—¿Dónde está el pectoral? ¿Dónde está el pectoral?
Todo estaba revuelto en las bibliotecas, que los miserables debían de haber registrado a fondo, y en el alto sillón de ébano del Cojo estaba sentado el viejo Solmanski con el collar de Dianora entre sus manos crispadas. Junto a él, un tipo miraba y reía.
—¡Habla! —decía el conde—. ¡Habla, viejo demonio! Después te dejaremos morir.

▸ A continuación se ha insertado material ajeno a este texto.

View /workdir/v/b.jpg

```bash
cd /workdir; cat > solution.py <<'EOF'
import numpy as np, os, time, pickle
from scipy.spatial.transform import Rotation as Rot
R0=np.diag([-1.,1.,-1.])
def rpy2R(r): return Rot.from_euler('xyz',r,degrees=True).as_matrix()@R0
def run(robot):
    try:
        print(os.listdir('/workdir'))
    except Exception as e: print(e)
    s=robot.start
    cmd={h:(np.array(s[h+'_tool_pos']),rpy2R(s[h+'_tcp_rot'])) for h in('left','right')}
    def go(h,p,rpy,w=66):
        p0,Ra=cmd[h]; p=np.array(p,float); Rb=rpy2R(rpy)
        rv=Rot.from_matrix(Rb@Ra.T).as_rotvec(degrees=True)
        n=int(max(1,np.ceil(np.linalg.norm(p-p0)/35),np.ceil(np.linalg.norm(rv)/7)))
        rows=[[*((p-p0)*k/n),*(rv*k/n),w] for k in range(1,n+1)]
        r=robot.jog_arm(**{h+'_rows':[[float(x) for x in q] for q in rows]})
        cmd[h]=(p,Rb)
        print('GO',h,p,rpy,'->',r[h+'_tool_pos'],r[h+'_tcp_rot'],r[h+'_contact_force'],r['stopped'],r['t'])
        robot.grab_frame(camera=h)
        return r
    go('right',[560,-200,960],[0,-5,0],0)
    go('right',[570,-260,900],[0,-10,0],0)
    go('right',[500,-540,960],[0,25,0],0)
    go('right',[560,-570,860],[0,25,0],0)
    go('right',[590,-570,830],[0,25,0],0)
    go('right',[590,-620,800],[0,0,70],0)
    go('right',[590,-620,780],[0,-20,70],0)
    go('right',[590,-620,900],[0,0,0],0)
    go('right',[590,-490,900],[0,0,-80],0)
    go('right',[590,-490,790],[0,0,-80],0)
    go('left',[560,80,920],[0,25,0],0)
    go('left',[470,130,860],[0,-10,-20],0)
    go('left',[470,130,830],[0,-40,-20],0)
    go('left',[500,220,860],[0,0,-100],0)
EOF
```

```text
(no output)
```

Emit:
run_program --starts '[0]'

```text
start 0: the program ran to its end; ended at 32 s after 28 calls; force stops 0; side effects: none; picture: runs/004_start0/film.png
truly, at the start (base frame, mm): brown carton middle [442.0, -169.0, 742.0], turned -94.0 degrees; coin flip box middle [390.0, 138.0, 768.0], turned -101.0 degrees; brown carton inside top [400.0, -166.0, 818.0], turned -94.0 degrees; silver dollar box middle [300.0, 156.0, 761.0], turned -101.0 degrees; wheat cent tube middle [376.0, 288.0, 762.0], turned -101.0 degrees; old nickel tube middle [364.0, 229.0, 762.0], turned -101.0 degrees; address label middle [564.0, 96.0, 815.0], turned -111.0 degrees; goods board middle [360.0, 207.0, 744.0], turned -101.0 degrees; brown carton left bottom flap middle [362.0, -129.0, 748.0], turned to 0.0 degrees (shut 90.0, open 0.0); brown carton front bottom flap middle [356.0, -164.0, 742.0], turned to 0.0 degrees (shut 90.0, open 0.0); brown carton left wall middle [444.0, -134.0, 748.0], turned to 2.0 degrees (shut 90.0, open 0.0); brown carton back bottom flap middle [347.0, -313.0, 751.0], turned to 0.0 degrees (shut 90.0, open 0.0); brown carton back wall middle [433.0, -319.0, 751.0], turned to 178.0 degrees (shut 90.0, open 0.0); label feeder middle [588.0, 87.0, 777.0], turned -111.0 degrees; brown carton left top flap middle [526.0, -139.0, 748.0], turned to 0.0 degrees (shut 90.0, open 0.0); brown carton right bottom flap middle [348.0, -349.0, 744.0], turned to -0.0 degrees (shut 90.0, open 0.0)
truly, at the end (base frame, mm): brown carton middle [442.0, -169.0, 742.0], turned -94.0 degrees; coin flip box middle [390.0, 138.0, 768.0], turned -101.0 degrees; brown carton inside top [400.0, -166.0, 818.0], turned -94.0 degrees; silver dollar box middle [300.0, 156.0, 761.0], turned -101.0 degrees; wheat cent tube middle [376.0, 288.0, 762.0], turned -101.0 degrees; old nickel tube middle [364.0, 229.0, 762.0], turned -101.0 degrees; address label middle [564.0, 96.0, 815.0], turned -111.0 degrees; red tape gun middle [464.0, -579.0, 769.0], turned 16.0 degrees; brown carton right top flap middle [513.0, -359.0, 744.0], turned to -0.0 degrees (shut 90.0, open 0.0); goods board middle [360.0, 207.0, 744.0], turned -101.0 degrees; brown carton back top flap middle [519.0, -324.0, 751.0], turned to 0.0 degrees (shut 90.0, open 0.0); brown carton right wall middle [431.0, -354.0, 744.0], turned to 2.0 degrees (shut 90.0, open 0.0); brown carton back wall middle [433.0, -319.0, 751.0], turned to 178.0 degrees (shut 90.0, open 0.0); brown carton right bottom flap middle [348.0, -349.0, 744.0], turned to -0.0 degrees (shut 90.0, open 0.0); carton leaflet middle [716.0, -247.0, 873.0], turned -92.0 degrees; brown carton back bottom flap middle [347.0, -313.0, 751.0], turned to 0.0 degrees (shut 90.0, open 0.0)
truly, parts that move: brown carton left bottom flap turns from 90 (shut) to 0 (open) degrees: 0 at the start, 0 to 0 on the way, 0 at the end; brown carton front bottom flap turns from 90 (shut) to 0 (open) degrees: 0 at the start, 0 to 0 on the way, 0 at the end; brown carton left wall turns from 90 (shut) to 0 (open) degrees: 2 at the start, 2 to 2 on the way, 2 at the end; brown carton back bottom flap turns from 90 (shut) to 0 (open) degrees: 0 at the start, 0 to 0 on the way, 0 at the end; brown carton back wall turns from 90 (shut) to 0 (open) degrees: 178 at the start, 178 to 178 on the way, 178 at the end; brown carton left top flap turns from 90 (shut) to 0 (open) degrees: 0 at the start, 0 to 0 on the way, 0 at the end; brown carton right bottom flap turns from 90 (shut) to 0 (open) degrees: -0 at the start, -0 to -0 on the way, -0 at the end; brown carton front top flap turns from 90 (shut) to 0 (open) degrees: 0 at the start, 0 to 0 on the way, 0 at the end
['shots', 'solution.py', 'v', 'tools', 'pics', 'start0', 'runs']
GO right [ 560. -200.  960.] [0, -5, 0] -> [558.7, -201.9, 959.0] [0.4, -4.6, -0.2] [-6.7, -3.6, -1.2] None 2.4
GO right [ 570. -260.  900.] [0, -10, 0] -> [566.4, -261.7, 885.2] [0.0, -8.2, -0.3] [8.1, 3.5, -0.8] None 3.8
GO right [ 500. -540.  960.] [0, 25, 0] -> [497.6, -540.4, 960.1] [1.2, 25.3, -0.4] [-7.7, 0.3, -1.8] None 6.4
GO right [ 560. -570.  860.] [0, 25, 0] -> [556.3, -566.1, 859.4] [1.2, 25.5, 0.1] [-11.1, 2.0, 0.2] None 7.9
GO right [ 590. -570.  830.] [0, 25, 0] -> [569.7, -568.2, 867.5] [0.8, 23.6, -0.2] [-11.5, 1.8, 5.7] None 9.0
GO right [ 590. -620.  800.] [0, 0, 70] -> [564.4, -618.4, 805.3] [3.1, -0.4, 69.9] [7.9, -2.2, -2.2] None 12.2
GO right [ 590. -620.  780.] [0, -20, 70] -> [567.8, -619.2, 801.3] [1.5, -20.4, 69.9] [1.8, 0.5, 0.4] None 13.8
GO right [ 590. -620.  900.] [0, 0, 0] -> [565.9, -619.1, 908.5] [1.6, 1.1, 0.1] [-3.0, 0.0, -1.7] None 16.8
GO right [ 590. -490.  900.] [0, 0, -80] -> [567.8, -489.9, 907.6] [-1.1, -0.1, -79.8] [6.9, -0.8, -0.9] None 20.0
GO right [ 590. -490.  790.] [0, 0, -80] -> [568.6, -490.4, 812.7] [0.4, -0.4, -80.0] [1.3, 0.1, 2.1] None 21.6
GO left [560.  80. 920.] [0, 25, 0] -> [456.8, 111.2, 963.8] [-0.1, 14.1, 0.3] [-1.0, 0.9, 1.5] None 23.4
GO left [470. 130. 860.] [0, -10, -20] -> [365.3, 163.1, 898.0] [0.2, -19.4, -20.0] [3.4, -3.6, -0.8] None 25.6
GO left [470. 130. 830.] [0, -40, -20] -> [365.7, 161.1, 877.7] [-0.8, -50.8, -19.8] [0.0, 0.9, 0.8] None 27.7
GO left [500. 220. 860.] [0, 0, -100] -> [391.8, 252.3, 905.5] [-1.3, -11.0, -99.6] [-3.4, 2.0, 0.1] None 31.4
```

Los dos disparos sonaron al mismo tiempo: Sigismond, con la frente atravesada por la bala de Aldo, y el verdugo, con la cabeza medio destrozada por el disparo de Adalbert, murieron sin siquiera darse cuenta de lo que les pasaba. En cuanto a Solmanski padre, apenas pudo proferir un grito de horror: Aldo lo amenazaba con su arma mientras Vidal-Pellicorne, después de abatir al hombre que se divertía tanto, iba corriendo a atender al torturado, cuyo cuerpo no era ya sino una herida, pero que permanecía consciente. Su voz se elevó, débil, susurrante, pero todavía imperiosa:
—¡No lo mate, Morosini! ¡Todavía no!
—A sus órdenes, amigo. Pero hacerlo sería simplemente enviarlo a donde debería estar, porque ¿acaso no murió en Londres hace unos meses? —Luego, dejando a un lado la ironía, exclamó—: ¡Malnacido! ¡Debería haberlo matado sin explicaciones cuando manchaba mi casa con su presencia!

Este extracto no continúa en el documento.